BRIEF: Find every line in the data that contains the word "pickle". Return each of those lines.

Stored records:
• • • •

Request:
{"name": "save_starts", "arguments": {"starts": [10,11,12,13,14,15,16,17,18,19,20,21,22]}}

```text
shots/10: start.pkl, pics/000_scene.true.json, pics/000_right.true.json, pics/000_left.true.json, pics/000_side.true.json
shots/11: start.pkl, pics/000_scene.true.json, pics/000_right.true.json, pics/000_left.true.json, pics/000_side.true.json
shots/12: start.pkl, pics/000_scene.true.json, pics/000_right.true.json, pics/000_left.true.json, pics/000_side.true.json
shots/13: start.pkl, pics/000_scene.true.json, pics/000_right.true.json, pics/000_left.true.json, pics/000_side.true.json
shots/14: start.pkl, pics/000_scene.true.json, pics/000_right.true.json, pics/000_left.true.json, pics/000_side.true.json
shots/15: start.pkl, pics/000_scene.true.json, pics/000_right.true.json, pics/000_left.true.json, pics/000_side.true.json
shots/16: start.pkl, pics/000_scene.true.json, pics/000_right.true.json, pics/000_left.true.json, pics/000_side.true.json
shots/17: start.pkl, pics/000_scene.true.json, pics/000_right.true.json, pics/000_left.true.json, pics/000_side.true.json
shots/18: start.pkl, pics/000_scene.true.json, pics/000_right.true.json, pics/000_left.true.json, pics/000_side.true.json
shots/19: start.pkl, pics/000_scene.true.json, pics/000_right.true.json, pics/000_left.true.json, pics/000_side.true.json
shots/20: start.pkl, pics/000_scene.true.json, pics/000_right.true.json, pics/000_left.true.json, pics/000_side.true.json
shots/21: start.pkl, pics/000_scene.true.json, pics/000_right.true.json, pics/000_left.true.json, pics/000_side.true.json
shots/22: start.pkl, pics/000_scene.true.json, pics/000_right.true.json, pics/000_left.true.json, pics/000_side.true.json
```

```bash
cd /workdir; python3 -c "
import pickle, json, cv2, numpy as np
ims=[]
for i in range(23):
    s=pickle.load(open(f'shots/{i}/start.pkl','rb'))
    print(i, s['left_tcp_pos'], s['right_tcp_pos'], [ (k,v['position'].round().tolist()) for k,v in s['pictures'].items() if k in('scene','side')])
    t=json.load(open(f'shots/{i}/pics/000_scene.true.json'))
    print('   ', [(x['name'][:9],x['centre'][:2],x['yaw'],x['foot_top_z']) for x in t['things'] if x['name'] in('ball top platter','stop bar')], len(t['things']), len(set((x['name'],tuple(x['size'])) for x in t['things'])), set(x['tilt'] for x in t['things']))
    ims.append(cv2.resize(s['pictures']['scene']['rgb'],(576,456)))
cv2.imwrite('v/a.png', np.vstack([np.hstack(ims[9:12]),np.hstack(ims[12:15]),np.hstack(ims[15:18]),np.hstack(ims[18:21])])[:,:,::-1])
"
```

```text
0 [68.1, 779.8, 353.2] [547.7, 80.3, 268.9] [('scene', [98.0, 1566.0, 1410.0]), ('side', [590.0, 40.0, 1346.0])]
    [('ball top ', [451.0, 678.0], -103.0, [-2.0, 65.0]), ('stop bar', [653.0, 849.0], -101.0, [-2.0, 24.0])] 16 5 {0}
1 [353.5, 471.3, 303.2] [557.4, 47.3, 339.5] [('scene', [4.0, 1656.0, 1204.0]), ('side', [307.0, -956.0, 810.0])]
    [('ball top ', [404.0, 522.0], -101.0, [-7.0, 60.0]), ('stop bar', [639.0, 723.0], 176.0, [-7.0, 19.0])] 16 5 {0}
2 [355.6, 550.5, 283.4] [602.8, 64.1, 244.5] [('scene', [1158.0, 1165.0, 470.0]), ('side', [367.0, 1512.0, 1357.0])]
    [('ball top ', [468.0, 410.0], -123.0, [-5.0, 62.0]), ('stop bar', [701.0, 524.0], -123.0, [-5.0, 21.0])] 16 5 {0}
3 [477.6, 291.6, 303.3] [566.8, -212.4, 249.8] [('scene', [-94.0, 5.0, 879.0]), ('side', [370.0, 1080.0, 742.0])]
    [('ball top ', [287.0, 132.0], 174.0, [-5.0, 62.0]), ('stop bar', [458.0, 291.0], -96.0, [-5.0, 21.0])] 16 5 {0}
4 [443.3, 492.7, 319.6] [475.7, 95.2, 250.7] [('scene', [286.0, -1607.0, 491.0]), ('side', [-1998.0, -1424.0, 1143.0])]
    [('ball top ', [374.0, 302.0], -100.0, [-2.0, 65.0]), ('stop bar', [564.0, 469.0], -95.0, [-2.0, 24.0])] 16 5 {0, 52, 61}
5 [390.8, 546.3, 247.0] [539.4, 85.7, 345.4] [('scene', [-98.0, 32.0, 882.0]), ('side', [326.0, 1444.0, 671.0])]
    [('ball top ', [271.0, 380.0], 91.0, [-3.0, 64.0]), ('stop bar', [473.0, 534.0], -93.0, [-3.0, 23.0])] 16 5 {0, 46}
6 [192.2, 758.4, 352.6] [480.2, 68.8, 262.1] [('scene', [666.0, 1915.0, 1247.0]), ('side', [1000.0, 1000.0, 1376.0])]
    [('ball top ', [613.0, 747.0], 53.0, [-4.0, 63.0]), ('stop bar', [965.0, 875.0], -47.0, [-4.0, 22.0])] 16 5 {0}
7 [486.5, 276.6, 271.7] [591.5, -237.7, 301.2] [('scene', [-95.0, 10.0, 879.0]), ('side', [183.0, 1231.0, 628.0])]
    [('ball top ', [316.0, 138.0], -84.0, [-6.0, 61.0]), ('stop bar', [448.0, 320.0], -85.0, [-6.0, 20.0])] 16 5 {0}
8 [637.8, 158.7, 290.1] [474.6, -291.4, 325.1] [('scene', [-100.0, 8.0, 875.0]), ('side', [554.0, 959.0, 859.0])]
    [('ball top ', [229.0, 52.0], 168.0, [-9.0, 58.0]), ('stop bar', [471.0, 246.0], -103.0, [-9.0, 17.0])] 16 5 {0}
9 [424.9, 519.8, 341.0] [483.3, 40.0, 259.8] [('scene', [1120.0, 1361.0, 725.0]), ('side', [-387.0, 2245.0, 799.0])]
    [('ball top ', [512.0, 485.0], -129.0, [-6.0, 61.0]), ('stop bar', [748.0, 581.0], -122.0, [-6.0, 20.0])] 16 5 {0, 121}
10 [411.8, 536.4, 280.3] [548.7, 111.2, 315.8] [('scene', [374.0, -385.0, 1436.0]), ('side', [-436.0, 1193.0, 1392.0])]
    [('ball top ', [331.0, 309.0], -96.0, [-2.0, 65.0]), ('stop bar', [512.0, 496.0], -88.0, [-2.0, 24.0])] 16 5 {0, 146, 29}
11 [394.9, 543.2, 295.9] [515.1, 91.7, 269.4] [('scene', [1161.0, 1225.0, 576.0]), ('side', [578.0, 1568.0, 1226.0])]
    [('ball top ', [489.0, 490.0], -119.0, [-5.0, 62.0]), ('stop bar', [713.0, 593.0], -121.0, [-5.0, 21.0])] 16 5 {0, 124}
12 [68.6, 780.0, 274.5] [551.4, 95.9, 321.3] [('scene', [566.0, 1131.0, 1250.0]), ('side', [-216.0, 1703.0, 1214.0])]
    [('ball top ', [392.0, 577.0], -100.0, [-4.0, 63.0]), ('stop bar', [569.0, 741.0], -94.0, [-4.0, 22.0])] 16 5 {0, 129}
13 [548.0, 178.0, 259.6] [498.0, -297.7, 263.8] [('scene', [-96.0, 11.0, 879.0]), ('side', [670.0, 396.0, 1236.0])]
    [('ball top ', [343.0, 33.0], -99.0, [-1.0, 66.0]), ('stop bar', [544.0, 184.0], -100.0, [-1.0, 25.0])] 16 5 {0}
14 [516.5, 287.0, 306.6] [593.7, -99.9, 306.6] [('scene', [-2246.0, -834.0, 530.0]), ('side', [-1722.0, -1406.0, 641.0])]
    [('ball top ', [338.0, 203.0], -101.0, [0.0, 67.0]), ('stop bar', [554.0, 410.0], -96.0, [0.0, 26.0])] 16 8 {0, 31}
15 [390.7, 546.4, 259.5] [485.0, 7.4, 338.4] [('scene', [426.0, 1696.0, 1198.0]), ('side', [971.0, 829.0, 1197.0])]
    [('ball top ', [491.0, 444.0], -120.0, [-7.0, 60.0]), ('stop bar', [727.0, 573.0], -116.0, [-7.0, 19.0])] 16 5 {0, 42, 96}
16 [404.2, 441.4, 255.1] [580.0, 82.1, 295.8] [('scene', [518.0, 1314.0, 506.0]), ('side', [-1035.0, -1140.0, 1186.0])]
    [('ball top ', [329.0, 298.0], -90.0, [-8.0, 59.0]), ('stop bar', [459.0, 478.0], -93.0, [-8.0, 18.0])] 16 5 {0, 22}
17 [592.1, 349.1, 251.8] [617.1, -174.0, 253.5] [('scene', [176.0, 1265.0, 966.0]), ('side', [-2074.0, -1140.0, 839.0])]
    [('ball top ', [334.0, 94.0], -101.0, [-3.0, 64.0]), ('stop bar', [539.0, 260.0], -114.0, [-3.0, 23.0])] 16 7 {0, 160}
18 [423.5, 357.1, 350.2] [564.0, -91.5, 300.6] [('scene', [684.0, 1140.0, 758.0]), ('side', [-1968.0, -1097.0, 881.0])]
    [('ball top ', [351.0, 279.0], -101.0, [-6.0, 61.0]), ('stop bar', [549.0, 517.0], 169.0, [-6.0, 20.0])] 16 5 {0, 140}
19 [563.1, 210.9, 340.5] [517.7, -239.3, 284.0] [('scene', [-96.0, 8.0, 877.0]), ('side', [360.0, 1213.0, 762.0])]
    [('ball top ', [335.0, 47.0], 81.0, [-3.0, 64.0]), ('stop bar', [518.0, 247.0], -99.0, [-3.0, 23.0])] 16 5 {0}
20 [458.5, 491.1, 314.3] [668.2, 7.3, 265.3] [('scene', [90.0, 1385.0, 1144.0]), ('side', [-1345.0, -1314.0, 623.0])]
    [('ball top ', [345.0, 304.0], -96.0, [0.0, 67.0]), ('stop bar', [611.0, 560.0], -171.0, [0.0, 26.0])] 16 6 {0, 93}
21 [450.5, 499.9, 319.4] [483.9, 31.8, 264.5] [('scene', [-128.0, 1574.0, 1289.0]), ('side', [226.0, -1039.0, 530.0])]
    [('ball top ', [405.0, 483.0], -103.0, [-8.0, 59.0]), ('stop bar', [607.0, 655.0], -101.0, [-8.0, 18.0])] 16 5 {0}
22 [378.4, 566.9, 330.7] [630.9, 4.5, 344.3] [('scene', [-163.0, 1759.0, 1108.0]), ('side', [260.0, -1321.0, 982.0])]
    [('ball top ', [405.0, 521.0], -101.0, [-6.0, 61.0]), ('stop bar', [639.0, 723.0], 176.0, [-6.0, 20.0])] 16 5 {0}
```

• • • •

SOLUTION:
import pickle, json, cv2, numpy as np
    s=pickle.load(open(f'shots/{i}/start.pkl','rb'))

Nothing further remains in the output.